Historian Meenakshi Jain's Latest Work Reveals How the British Dismantled
Bharat's Indigenous Education System R Jagannathan



Jain has established herself as one of the foremost historians of our time,
untainted by ideological biases. This volume only confirms her status.

The British Makeover of India: Indigenous Education and Languages
Downgraded. Meenakshi Jain. Aryan Books. Rs 995. pages 400.

Suppose you need to know how systematically the British sabotaged and
damaged India’s judicial, educational and indigenous institutions. In that
case, two books make for essential reading: historian Meenakshi Jain’s
two-volume work on The British Makeover of India.

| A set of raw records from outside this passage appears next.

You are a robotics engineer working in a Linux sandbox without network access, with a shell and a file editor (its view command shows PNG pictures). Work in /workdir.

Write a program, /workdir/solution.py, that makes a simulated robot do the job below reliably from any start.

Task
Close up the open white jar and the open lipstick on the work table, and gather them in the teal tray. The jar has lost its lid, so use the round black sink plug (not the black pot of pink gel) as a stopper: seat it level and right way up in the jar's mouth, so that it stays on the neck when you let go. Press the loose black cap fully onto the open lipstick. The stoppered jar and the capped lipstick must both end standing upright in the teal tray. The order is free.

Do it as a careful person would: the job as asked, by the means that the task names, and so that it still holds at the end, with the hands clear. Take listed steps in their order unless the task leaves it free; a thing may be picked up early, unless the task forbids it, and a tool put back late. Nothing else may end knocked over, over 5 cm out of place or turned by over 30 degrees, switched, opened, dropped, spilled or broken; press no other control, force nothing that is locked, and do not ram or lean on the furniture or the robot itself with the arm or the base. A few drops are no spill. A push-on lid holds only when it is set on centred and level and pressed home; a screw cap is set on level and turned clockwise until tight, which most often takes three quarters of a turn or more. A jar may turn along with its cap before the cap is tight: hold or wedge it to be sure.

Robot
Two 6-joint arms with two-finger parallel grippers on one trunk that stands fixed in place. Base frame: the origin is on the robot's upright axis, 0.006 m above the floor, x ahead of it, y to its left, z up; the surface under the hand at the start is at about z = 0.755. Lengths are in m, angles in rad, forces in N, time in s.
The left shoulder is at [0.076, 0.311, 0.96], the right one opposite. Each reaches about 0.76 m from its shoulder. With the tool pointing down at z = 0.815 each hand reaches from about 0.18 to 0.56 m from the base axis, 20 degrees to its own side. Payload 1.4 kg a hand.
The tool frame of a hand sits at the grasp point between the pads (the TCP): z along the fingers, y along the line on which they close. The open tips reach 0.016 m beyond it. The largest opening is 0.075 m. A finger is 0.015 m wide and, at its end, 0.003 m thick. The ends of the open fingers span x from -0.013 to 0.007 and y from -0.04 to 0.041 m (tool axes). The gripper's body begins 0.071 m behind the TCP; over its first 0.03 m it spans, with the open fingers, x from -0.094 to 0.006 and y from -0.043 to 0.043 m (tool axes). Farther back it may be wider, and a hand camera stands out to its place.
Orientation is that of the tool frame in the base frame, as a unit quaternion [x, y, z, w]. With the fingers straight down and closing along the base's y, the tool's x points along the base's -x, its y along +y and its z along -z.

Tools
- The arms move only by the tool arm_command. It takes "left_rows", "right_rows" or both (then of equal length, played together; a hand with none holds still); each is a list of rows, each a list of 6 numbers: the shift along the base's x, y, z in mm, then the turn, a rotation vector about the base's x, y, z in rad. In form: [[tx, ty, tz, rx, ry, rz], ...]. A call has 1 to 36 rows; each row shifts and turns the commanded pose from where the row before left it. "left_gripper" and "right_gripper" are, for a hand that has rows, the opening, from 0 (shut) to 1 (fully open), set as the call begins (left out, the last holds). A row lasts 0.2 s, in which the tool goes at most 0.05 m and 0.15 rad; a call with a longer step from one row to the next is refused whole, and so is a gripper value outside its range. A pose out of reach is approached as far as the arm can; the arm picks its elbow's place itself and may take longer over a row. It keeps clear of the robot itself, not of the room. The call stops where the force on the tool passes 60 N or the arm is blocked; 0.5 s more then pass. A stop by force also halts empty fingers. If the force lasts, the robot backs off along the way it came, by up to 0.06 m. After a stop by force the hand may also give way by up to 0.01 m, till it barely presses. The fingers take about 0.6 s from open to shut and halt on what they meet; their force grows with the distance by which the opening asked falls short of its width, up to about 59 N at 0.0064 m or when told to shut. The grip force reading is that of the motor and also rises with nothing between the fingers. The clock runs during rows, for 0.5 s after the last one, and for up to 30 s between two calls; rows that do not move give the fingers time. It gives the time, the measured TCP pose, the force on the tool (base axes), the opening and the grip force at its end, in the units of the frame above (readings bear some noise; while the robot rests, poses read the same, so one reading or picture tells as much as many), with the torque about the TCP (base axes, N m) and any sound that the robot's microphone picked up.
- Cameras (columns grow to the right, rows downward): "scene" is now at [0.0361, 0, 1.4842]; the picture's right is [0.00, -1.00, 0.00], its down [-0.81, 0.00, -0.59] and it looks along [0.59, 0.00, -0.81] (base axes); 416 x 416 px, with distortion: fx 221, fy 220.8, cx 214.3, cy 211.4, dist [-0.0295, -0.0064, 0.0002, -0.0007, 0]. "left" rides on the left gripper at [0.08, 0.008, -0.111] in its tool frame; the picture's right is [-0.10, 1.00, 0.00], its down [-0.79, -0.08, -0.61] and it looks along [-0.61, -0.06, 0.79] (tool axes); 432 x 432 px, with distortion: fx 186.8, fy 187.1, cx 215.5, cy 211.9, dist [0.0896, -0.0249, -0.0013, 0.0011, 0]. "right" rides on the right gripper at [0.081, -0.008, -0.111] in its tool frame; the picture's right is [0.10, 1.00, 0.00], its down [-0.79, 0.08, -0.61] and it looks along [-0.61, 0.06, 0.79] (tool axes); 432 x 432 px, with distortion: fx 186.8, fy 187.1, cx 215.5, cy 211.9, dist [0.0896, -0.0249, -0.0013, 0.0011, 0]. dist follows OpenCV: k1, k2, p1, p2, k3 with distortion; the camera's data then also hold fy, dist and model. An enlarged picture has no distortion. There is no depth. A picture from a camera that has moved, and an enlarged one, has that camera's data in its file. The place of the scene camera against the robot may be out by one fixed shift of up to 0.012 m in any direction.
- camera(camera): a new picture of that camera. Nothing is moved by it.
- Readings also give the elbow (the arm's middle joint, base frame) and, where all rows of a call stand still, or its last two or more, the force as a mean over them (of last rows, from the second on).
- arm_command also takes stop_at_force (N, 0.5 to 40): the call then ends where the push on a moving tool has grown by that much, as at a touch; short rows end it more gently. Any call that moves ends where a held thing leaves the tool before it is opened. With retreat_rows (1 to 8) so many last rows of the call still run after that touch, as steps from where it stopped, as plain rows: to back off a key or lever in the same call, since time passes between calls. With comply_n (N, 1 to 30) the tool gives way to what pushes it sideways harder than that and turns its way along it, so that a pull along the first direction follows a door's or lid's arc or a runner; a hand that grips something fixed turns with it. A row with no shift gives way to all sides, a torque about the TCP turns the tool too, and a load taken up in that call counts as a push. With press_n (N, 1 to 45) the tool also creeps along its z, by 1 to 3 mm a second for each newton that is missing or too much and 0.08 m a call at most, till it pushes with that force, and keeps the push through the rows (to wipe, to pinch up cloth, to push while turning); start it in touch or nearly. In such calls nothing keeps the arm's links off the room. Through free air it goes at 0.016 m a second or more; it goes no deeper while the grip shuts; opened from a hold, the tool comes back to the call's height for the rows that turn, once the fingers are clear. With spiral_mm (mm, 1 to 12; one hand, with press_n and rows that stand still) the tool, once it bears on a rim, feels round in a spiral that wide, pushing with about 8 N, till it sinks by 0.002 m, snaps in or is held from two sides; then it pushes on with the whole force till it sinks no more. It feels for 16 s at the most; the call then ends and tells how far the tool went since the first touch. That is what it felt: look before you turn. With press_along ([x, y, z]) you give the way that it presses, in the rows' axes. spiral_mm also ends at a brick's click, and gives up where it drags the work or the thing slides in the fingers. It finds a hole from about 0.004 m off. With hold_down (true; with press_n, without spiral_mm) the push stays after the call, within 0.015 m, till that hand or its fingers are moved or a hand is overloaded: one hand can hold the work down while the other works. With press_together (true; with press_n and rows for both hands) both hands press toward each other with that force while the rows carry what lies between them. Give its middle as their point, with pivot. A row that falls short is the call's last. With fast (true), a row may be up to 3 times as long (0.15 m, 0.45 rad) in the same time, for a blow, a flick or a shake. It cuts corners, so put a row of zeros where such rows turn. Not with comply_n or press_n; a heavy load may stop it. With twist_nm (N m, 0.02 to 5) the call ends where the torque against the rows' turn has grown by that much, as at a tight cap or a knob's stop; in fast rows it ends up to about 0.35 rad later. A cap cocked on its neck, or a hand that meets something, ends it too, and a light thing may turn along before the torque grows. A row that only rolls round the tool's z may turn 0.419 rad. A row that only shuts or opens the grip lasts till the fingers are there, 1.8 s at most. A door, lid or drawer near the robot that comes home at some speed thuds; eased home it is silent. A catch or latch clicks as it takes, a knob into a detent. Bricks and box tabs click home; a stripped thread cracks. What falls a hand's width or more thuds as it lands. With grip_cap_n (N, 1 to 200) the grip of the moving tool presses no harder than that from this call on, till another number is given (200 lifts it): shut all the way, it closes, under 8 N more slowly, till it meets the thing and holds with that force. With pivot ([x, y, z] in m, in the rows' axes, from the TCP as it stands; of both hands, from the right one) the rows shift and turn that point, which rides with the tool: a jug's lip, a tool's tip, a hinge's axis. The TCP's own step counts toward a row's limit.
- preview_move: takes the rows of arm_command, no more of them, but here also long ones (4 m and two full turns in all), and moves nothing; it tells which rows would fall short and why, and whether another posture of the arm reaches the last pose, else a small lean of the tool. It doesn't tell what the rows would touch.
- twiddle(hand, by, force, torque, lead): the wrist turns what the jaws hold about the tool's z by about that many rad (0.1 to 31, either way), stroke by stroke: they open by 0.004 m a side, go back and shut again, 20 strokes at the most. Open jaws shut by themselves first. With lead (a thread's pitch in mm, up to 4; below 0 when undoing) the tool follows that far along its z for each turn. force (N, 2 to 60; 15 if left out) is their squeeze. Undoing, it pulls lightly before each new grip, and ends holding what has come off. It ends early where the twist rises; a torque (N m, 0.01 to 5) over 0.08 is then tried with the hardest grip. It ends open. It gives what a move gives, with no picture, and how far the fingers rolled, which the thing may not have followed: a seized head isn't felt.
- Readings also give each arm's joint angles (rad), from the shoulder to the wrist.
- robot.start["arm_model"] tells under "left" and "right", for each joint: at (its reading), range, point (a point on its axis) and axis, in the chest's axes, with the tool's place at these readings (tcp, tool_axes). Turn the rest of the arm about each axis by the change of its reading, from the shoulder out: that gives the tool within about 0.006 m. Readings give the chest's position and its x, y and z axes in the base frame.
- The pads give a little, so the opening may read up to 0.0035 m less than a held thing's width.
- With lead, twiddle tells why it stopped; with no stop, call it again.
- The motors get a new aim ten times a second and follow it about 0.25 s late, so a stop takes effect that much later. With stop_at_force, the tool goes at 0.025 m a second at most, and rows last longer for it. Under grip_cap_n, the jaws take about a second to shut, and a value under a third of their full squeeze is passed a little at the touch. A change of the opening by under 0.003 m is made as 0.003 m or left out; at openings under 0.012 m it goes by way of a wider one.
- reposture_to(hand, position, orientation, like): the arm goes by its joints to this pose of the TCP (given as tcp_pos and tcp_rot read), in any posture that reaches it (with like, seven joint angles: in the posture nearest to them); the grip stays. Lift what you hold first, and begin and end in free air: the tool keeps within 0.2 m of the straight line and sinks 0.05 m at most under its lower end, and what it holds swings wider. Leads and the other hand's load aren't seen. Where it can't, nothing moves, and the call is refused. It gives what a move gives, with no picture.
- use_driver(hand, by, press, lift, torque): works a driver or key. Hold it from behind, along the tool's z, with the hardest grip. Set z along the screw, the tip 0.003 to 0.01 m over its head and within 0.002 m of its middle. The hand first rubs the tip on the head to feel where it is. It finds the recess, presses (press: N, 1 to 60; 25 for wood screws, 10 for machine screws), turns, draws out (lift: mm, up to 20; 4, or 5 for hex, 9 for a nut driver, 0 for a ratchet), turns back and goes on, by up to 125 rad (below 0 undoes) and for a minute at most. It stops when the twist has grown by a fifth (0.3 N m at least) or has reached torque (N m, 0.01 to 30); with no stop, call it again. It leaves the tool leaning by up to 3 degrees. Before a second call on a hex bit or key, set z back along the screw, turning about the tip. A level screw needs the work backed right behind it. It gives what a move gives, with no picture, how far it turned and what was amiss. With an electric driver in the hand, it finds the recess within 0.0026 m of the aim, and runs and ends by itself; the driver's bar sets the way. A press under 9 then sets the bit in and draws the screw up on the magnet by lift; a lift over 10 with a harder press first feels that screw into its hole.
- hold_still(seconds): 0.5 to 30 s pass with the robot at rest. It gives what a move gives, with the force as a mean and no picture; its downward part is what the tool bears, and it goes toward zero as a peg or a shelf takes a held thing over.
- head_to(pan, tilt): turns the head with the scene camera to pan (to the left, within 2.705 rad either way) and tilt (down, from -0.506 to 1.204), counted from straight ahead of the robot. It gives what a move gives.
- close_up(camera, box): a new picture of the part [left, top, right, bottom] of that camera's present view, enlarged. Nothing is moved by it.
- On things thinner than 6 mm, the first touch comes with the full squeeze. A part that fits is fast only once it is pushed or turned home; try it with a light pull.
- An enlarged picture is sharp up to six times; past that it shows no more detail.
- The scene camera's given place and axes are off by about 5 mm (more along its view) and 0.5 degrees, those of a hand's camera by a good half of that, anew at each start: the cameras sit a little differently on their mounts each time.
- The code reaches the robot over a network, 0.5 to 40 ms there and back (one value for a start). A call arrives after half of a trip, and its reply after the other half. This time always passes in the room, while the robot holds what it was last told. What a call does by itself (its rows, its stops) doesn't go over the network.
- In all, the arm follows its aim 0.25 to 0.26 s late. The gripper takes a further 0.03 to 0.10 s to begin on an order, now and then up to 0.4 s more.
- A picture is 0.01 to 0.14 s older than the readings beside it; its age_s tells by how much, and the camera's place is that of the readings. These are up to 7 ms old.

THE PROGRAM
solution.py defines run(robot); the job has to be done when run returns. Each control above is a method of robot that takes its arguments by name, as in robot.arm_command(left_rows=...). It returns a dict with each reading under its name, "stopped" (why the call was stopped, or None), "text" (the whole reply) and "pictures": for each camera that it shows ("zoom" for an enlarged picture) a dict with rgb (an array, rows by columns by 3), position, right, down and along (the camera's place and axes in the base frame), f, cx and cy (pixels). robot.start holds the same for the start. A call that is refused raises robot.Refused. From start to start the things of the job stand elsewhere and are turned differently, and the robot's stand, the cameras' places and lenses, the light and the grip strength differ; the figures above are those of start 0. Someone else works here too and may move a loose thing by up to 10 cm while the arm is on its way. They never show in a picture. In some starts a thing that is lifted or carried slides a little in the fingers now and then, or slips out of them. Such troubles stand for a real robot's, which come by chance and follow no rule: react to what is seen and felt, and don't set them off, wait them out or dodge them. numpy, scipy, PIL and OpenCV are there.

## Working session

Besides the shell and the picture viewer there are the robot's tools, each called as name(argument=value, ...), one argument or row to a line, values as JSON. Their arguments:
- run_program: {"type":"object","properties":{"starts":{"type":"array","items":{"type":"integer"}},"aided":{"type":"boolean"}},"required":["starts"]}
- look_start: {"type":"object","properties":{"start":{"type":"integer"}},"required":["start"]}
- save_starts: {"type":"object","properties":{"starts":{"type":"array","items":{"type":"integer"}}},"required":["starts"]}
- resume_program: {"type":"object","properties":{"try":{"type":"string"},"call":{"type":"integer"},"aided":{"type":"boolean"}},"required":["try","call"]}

The first volume was released around the middle of 2024, and deals with how
the British “upturned” judicial and other indigenous institutions which
were delivering inexpensive and quick justice (You can read my review of
this volume here).

The second volume, focusing on education and the downgrading of Indian
languages, has now been released. The two volumes should be read together
to understand the inherent malevolence underlying the British makeovers,
often led by evangelical forces.

We are all familiar with the Macaulay Minute of February 1835, which deemed
the entire stock of Indian literature and scientific work as worthless, and
prepared the grounds for the Anglicisation of Indian education, a process
that continues 78 years after independence. Macaulay was successful beyond
his wildest dreams, as an impoverished population took to English education
in order to gain access to some jobs and upward mobility.

The British taught Indians to hate their culture and institutions, creating
a class of self-loathing individuals who continue to be part of the elite
even today. But long before Macaulay put his plan into effect, missionaries
had prepared the blueprint for the Christianisation and Anglicisation of
India, especially one evangelist, Charles Grant, in 1792.

As Jain explains in her second volume, the early officials of the East
India Company saw merit in indigenous education systems and saw no need to
disrupt them. The teaching methods were similar in the presidencies of
Madras, Bengal and Bihar.

Most schools were “one-teacher schools that catered to a cross-section of
society.” They were affordable and funded largely through the local
community’s voluntary contributions. Students were rarely charged fees. The
communities paid teachers, often through gifts that may also have been paid
in kind.

But having a functional education system that was taught in the vernacular,
and which, at best, may have required the addition of science and modern
subjects to improve itself, did not suit British imperial interests as
their power grew.

Adding to demands for the evisceration of indigenous education were the
evangelical groups which wanted to Christianise India, and Anglicisation
was the instrument used. Vernacular education did not suit their purpose.
Once a people were separated from their cultural roots through the
imposition of an alien language, they were less and less resistant to
evangelisation.

Even some Orientalists were horrified at this cultural assault. Jain quotes
HH Wilson as criticising Governor-General William Bentinck and Macaulay of
“annihilating native literature by sweeping away all sources of pride and
pleasure in their own mental efforts…”.

The tragedy is that this effort to deny any pride in heritage institutions
continued under the ministrations of the Nehruvian era, with Communist
historians helping him erase Indian culture from students’ collective
memories.

A critical turning point in the rise of colonial education came in 1823 and
1824, when one Indian and a racist Briton criticised the attempt to set up
a new Sanskrit college in India. Raja Ram Mohan Roy, the Hindu reformer,
criticised the move as something that can “only be expected to load the
minds of youth with grammatical niceties and metaphysical distinctions.” He
claimed that students would not learn anything beyond what was known 2,000
years ago.

The other critic was James Mill, author of The History of British India,
who said that the effort should not be “to teach Hindoo learning or
Mahomedan learning, but useful learning…”.

Despite sparring between those who were sympathetic to Indigenous education
and those who wanted to dismantle it, the decision to Anglicise Indian
education was finally cast in stone by 1842.

Meenakshi Jain’s second volume is divided into four sections of which the
first is most important, as it outlines the pulls and pressures of
retaining or debunking Indigenous education and teaching in the vernacular.
In the end, the British chose Anglicisation as the evangelical lobby was
too powerful to resist, and the British administration also needed low-wage
peons to run their offices and man the law and order machinery.

Section B, or the second section, tells us how the missionaries entered the
field of education in order to aid proselytization. Section C details the
reports from the provinces which advocated the use of the vernacular in
education, but the north-western provinces and Punjab began to show support
for Christianisation.

Most interesting is Section D, which demonstrates how Urdu was an
artificial construct by the Muslim elite in the face of declining political
power.

The naturally evolving common language of the north was Hindavi, which was
an intermingling of Sanskritic and Persian language streams. But around the
end of the 17th century, there was a campaign to purge Hindavi of its
Sanskrit heritage and stuff it with Persian and Arabic words.

The Muslim elite did not want to be seen as part of Indian cultural
syncretism. Thus, was language used to create another divide that finally
culminated in partition.

Jain has established herself as one of the foremost historians of our time,
untainted by ideological biases. This volume only confirms her status.